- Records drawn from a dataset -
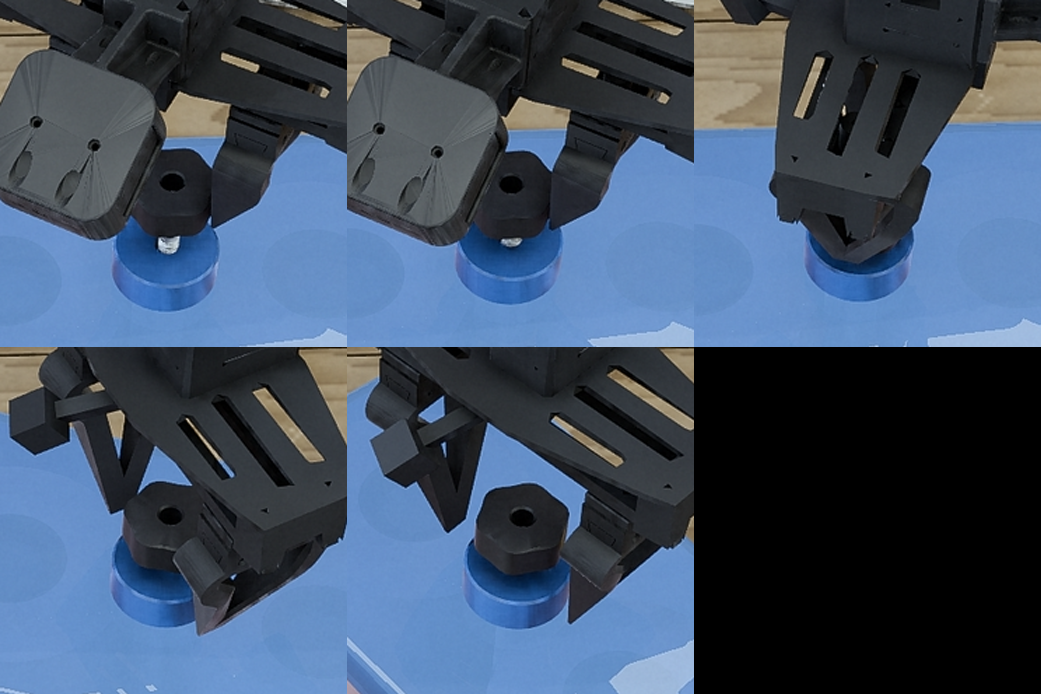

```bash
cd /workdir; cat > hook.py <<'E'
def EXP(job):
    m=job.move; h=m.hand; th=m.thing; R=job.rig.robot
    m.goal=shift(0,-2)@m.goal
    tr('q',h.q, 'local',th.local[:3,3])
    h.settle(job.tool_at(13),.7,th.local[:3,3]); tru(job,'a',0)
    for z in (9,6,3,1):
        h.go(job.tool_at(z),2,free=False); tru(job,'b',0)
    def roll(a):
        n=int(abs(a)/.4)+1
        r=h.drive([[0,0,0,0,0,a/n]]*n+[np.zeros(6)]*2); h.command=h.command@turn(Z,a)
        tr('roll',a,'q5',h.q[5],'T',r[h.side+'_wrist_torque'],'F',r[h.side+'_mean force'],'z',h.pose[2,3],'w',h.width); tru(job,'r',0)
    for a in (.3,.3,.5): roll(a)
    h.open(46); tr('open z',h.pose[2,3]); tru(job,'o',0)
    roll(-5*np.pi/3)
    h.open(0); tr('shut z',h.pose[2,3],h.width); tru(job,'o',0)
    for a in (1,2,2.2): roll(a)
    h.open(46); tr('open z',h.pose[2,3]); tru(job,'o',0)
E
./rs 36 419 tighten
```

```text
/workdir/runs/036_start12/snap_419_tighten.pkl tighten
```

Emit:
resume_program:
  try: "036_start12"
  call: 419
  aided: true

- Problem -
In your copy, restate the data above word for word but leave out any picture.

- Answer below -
```bash
cd /workdir; cat > hook.py <<'E'
def EXP(job):
    m=job.move; h=m.hand; th=m.thing; R=job.rig.robot
    m.goal=shift(0,-2)@m.goal
    tr('q',h.q, 'local',th.local[:3,3])
    h.settle(job.tool_at(13),.7,th.local[:3,3]); tru(job,'a',0)
    for z in (9,6,3,1):
        h.go(job.tool_at(z),2,free=False); tru(job,'b',0)
    def roll(a):
        n=int(abs(a)/.4)+1
        r=h.drive([[0,0,0,0,0,a/n]]*n+[np.zeros(6)]*2); h.command=h.command@turn(Z,a)
        tr('roll',a,'q5',h.q[5],'T',r[h.side+'_wrist_torque'],'F',r[h.side+'_mean force'],'z',h.pose[2,3],'w',h.width); tru(job,'r',0)
    for a in (.3,.3,.5): roll(a)
    h.open(46); tr('open z',h.pose[2,3]); tru(job,'o',0)
    roll(-5*np.pi/3)
    h.open(0); tr('shut z',h.pose[2,3],h.width); tru(job,'o',0)
    for a in (1,2,2.2): roll(a)
    h.open(46); tr('open z',h.pose[2,3]); tru(job,'o',0)
E
./rs 36 419 tighten
```

```text
/workdir/runs/036_start12/snap_419_tighten.pkl tighten
```

Emit:
resume_program:
  try: "036_start12"
  call: 419
  aided: true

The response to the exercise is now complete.